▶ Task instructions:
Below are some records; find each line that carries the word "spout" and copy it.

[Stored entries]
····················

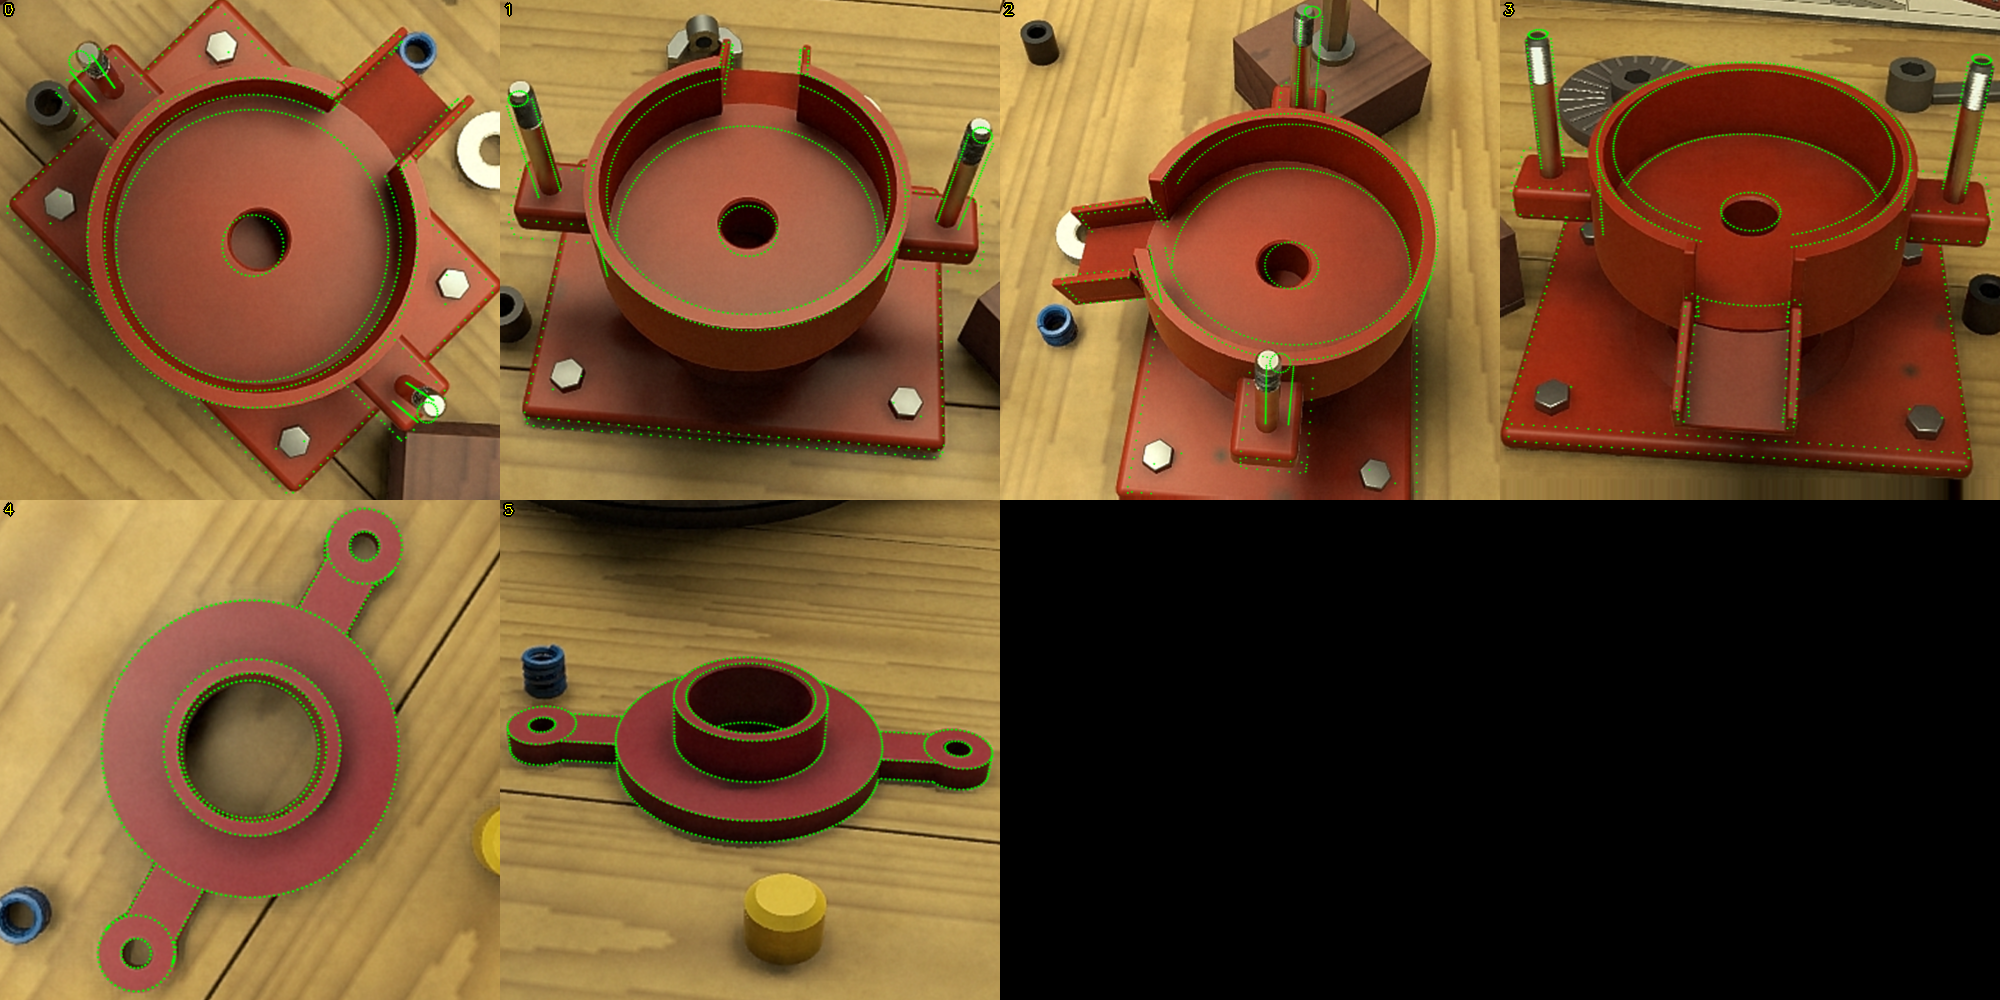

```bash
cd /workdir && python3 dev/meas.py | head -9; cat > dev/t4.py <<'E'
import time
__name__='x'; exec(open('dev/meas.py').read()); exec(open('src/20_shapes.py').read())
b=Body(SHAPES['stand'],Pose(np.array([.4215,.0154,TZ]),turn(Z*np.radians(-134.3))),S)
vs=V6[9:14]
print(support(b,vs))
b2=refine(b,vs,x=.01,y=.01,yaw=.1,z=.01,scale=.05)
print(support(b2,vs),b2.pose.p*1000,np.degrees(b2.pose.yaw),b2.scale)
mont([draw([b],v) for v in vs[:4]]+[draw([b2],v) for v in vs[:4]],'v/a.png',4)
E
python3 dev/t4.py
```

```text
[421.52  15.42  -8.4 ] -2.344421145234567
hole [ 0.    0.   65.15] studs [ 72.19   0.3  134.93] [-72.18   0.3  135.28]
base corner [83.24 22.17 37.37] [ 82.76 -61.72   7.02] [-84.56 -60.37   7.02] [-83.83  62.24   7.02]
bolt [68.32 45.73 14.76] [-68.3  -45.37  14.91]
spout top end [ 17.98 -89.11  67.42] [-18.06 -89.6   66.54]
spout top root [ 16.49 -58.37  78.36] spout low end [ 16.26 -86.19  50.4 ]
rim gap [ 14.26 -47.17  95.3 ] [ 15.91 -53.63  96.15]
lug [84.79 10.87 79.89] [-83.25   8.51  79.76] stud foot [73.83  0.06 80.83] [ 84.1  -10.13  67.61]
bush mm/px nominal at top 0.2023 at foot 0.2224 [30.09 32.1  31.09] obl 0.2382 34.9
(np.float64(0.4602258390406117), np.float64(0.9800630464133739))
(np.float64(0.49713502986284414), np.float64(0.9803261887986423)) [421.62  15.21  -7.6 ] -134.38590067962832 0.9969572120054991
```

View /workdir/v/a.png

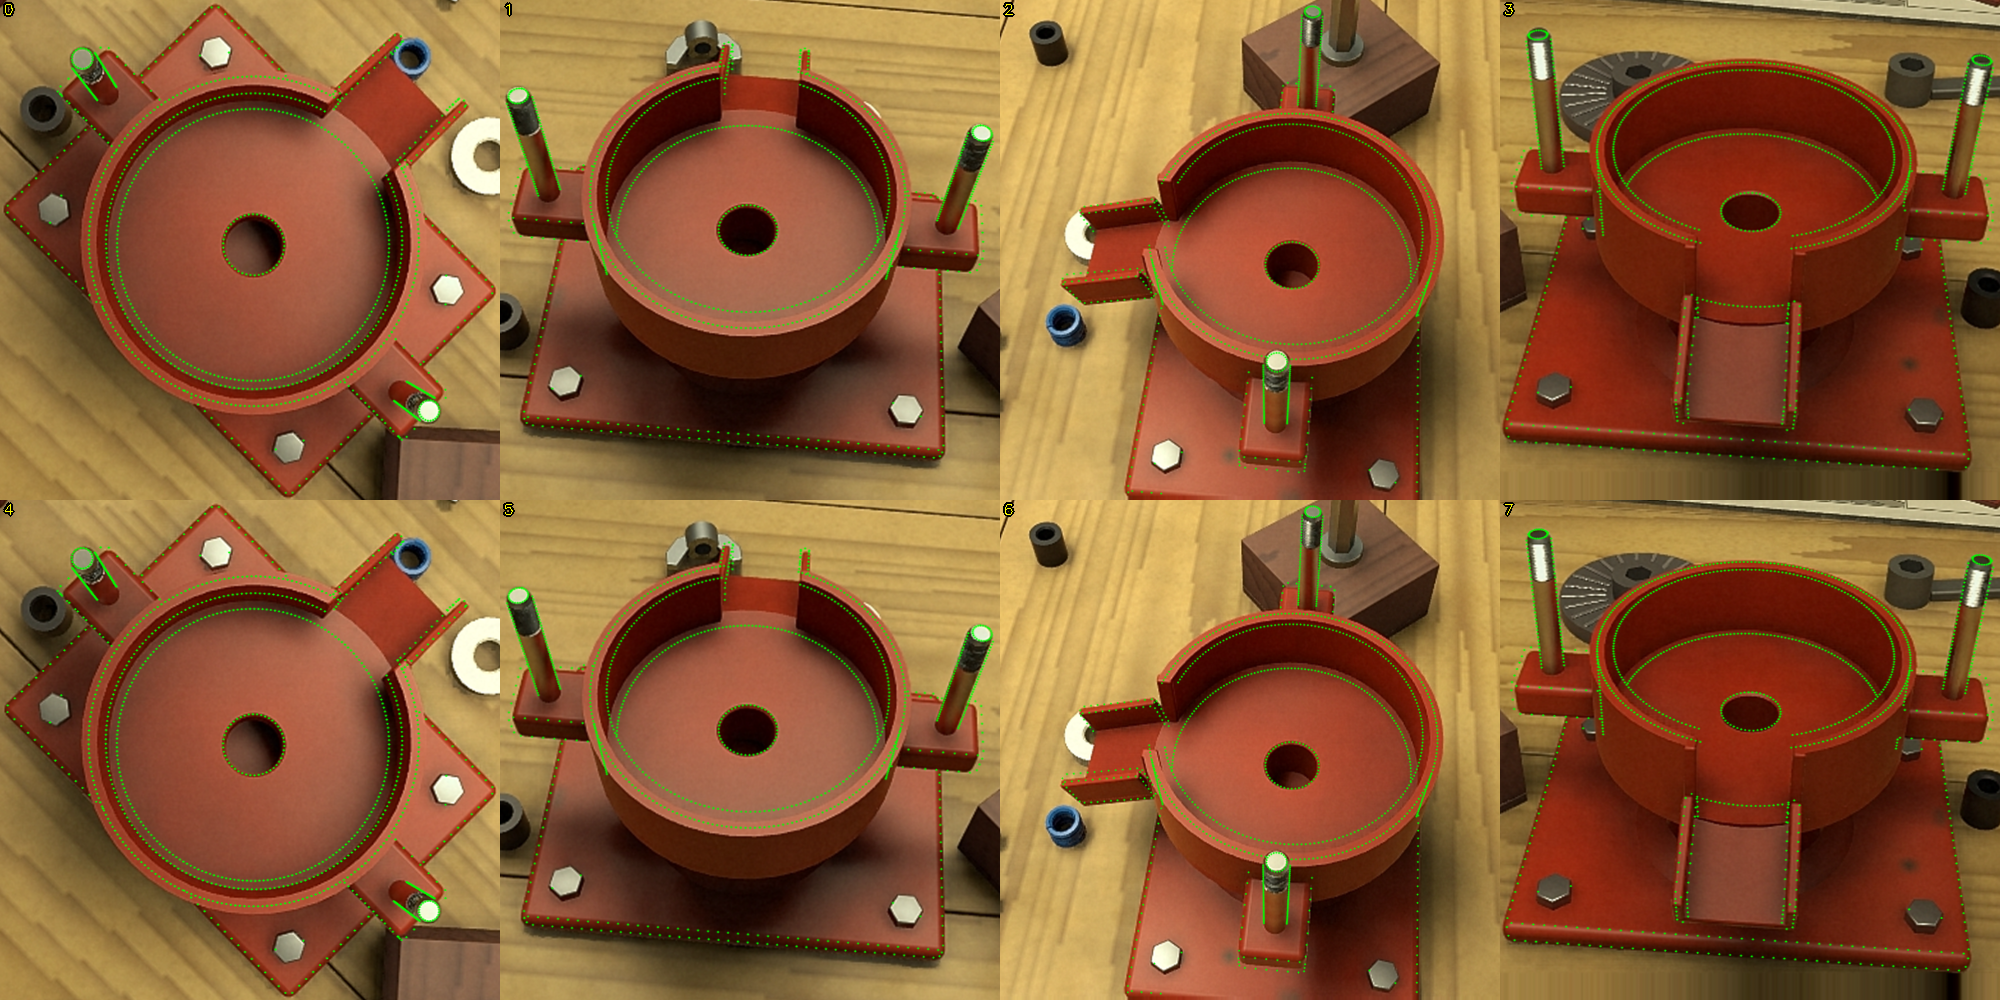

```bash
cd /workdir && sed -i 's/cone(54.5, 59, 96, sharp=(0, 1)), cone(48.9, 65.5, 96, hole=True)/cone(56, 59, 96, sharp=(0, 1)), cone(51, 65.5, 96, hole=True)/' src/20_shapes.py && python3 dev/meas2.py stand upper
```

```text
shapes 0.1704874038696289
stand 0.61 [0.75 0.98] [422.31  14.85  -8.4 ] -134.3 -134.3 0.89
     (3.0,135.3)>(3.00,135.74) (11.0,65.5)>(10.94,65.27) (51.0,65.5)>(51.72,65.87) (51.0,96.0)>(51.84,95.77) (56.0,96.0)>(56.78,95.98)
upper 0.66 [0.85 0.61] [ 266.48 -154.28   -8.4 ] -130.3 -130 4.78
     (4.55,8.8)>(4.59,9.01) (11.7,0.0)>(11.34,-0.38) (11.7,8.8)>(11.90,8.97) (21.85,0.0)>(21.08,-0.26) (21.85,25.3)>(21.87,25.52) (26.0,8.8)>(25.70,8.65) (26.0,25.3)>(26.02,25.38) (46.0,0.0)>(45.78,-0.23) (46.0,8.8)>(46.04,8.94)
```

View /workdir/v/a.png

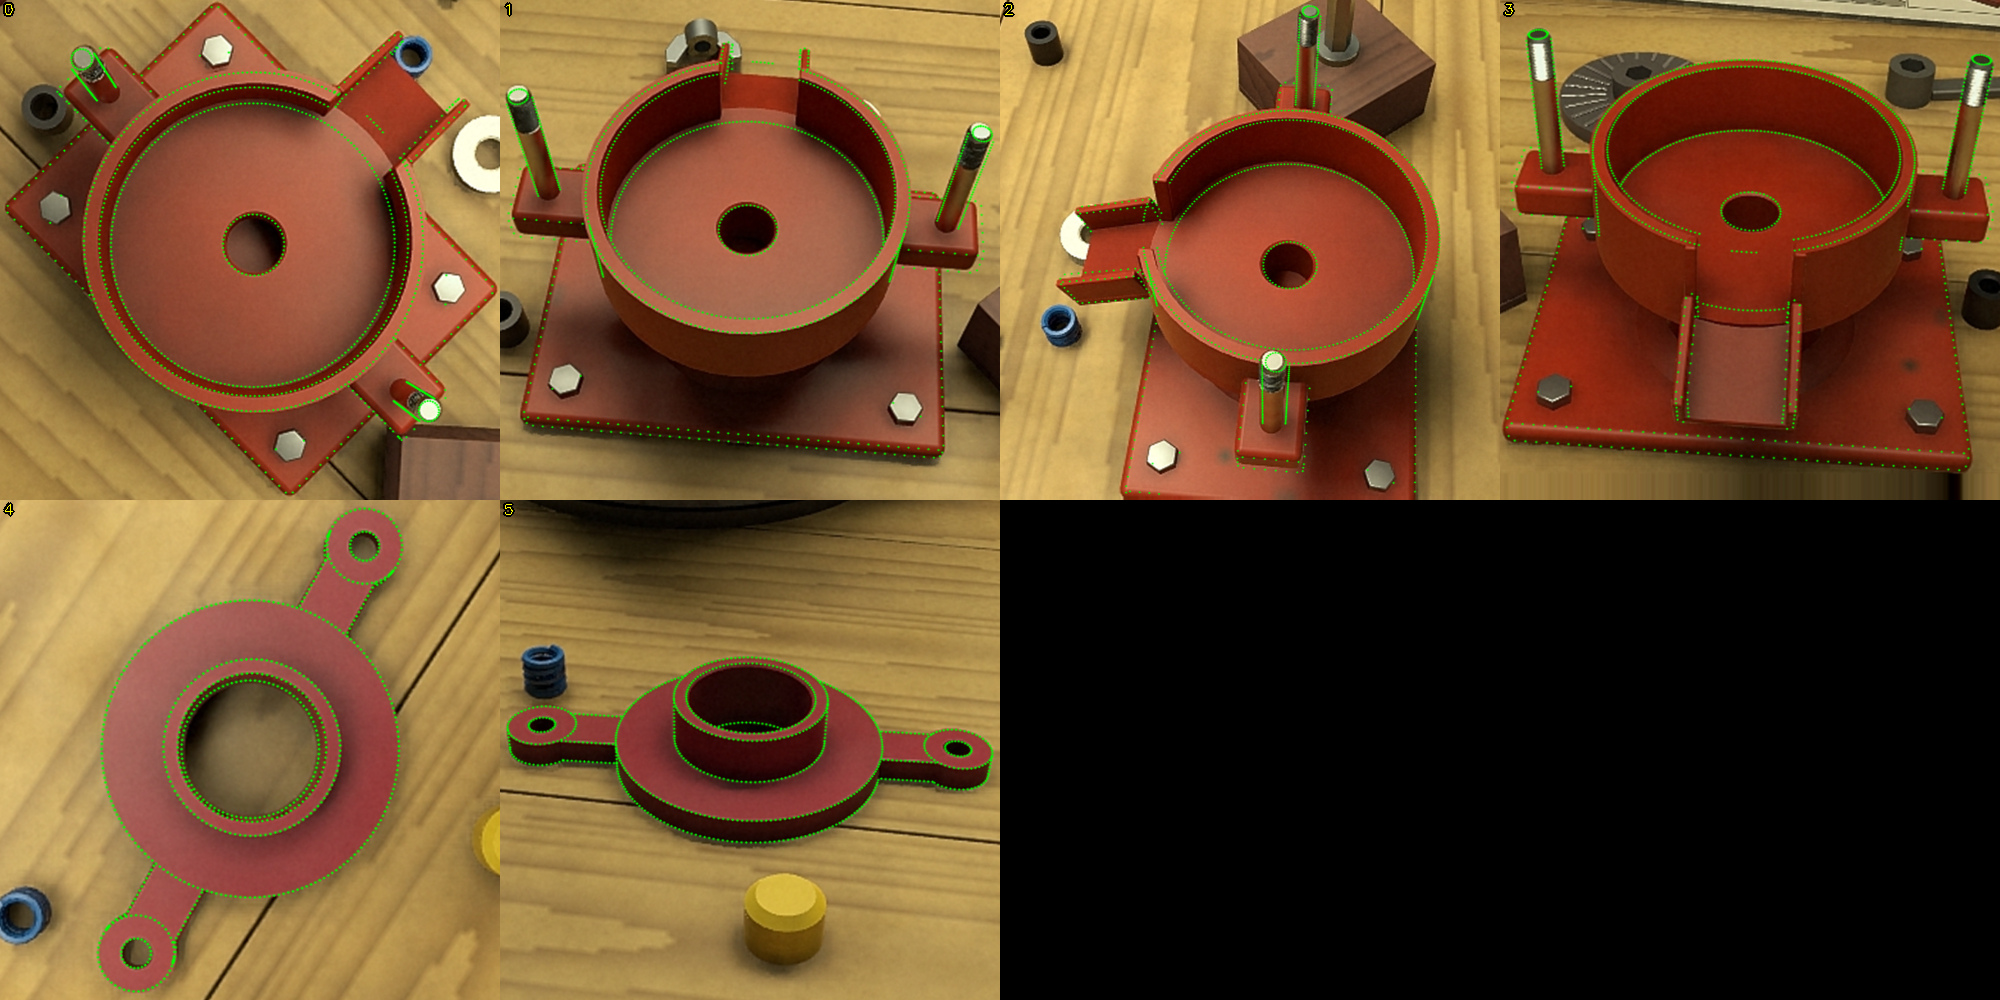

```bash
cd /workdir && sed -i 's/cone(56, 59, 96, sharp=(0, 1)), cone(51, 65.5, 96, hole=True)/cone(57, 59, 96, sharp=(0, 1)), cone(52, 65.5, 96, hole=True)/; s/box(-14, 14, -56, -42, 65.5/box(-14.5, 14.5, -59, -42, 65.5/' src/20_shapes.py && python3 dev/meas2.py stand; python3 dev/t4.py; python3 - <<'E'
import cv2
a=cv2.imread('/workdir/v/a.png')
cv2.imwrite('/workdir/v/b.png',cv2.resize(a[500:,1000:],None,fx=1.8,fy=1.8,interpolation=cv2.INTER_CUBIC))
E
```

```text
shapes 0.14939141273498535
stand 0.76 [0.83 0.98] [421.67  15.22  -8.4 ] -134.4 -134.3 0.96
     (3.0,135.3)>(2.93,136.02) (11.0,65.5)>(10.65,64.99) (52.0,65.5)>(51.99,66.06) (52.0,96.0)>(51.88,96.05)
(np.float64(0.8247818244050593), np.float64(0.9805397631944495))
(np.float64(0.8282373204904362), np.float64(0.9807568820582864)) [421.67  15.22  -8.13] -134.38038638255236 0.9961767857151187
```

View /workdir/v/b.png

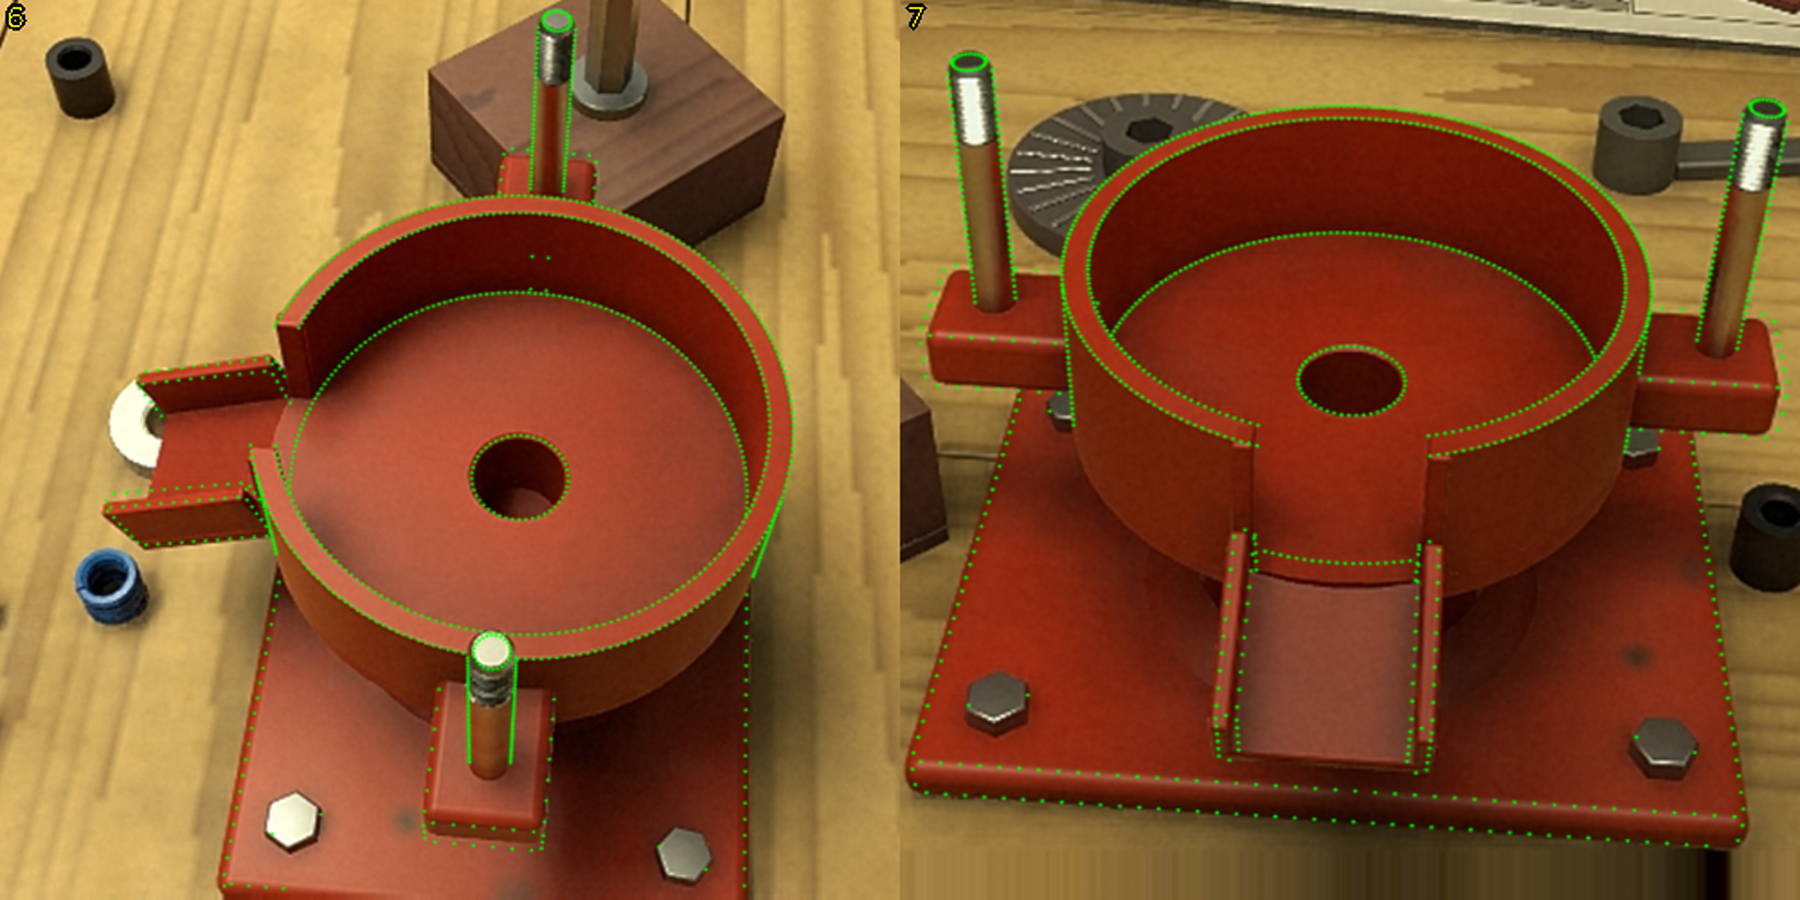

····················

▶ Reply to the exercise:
spout top end [ 17.98 -89.11  67.42] [-18.06 -89.6   66.54]
spout top root [ 16.49 -58.37  78.36] spout low end [ 16.26 -86.19  50.4 ]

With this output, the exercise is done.